Initially, the House Committee on Ways and Means had proposed to remove the tax exemption from “Interest received from so-called industrial development bonds of State and local government units.” 1

Following a wave of protests from State and local officials this proposal was discarded but in its place now stands the above proposed section 274 which in effect would disallow as a deductible business expense, rentals paid by an industrial lessee to a municipality which issues revenue bonds.?

There appears no doubt that this provision was and is aimed directly at the very prevalent practice of a number of southern communities in issuing revenue bonds to finance the construction or acquisition of properties upon which are then erected industrial plants. The public ports, which use revenue bond financing in accomplishing public purposes for which they were created, appear to be caught in the middle.
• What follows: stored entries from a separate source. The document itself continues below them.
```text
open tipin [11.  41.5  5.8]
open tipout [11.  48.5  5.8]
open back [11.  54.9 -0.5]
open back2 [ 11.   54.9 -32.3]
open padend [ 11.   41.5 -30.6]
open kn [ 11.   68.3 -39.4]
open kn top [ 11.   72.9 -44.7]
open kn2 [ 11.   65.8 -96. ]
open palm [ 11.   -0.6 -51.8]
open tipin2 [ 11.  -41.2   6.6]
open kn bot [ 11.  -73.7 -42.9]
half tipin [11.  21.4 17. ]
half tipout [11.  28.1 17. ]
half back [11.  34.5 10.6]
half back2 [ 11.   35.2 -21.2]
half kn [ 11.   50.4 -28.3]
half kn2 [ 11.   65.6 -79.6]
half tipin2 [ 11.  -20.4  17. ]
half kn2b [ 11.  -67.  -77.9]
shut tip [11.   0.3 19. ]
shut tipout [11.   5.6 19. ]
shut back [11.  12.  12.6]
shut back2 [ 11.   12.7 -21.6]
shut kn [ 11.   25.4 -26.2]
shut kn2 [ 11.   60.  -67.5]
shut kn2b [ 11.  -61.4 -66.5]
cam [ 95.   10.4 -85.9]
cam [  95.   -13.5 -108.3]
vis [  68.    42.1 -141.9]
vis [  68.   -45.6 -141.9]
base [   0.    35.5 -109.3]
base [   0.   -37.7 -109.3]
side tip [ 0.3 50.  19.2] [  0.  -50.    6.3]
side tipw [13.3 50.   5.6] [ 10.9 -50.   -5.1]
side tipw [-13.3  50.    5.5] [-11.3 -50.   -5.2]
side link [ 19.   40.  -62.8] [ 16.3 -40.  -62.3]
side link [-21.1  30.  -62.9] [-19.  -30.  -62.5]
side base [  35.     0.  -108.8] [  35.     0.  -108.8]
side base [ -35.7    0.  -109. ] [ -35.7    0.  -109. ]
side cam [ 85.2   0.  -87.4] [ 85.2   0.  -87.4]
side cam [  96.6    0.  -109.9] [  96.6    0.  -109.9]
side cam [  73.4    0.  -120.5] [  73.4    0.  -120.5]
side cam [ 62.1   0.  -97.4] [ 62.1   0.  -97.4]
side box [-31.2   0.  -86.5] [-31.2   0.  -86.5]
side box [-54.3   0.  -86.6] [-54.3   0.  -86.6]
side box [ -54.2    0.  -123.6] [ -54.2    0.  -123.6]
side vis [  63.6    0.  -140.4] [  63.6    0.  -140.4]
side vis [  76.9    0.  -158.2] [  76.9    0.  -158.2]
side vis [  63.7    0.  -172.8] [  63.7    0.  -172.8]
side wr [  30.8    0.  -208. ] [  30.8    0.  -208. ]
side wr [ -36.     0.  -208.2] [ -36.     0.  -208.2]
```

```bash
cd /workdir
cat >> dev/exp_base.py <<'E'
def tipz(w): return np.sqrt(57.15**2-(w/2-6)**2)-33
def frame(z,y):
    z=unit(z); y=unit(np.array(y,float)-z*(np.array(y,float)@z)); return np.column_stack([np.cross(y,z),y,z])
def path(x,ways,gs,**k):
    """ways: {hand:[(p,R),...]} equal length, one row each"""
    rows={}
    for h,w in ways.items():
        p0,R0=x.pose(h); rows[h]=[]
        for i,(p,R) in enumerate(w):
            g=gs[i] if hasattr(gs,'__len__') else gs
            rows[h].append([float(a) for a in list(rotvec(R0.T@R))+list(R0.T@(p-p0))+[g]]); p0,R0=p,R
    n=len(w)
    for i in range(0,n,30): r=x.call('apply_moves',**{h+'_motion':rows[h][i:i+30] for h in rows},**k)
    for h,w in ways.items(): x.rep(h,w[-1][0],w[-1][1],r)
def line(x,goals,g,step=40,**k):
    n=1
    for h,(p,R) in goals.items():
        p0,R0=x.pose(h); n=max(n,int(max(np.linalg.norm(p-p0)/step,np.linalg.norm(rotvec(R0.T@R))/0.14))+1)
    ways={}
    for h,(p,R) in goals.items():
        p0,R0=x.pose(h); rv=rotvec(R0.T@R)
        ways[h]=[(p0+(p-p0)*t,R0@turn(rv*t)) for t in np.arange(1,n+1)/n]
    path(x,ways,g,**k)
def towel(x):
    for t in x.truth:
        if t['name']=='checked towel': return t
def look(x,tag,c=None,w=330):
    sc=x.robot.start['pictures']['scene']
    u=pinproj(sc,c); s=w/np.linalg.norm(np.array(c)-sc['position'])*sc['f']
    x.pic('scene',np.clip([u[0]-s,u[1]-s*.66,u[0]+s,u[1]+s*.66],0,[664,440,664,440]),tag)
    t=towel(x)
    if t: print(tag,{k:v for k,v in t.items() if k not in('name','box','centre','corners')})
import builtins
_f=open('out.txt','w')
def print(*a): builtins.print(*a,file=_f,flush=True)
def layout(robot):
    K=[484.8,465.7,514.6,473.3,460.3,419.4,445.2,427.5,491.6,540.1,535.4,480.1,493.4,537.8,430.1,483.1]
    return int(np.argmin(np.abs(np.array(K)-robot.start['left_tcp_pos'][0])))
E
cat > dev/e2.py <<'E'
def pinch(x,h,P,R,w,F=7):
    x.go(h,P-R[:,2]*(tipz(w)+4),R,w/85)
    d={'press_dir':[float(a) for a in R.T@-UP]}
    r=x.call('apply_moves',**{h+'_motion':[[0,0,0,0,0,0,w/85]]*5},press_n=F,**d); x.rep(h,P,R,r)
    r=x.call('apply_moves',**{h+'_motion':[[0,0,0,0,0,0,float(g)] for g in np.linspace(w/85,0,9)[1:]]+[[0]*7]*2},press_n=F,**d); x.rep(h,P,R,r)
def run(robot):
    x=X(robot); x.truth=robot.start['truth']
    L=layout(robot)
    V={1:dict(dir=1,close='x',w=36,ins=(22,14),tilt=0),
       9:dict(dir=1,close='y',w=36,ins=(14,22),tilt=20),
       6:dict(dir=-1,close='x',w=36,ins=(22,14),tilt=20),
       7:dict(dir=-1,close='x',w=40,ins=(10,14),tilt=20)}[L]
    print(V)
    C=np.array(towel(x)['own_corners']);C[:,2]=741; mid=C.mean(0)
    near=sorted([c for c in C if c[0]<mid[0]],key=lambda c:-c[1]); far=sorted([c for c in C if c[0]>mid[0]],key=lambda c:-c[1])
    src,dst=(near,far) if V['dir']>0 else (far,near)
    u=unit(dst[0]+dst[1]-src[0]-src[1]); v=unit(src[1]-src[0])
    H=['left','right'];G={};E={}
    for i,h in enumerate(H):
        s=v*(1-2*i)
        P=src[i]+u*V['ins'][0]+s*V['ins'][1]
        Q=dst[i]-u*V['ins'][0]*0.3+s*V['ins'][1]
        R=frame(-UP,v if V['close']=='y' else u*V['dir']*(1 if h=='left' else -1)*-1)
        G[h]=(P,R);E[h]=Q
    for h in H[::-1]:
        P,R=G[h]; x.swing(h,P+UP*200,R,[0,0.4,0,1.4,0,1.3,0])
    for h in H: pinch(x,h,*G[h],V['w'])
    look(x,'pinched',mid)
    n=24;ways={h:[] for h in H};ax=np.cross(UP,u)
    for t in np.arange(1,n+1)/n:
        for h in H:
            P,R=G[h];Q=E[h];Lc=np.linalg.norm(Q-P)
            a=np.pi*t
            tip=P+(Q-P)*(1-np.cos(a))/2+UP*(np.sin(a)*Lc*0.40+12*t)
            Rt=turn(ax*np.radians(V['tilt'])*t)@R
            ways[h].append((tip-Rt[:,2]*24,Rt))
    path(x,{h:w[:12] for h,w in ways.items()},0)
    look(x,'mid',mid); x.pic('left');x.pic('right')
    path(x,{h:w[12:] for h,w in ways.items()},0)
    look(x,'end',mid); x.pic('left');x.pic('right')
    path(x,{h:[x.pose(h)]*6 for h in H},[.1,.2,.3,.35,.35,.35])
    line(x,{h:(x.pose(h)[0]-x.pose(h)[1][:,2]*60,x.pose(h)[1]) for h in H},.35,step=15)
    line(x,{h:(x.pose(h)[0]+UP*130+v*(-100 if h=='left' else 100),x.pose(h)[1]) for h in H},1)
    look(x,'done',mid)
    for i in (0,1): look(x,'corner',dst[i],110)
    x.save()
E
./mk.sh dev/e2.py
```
Section 274 of H. R. 8300 would of course effectively prohibit such arrangements by the simple expedient of disallowing as a business expense the rental payments to be paid by the lessee.

The principal direct concern of the organizations which I represent, all of whom are public agencies, is directed at the definition of "manufacturing articles." It would, however, be timely to point out that there is a strong feeling that the proposed section 274 is but the first step in an effort to tax the interest from all municipal obligations. The fact that section 274 is directed only at revenue bonds is small comfort to municipal corporations, first, because in many instances it is far easier and more practical to issue revenue bonds for public financing, if there is a market for them, than to issue general obligation bonds; and second, because there is no assurance whatsoever that Congress would not in the future disallow rental payments paid under general obligation bond issues as well.

The practical effect of section 274 cannot be ignored. A private concern proposing to lease facilities of any particular nature from a municipality would certainly be hesitant to enter into such an arrangement and would undoubtedly abandon the project altogether if there appeared any possibility that its rental payments would not be deductible as business expenses. In any event the private concern would certainly insist upon lower rentals to offset this possibility. This would result in lowering the rent income of the municipality so that the net income of the municipality from that particular operation would be reduced or completely wiped out.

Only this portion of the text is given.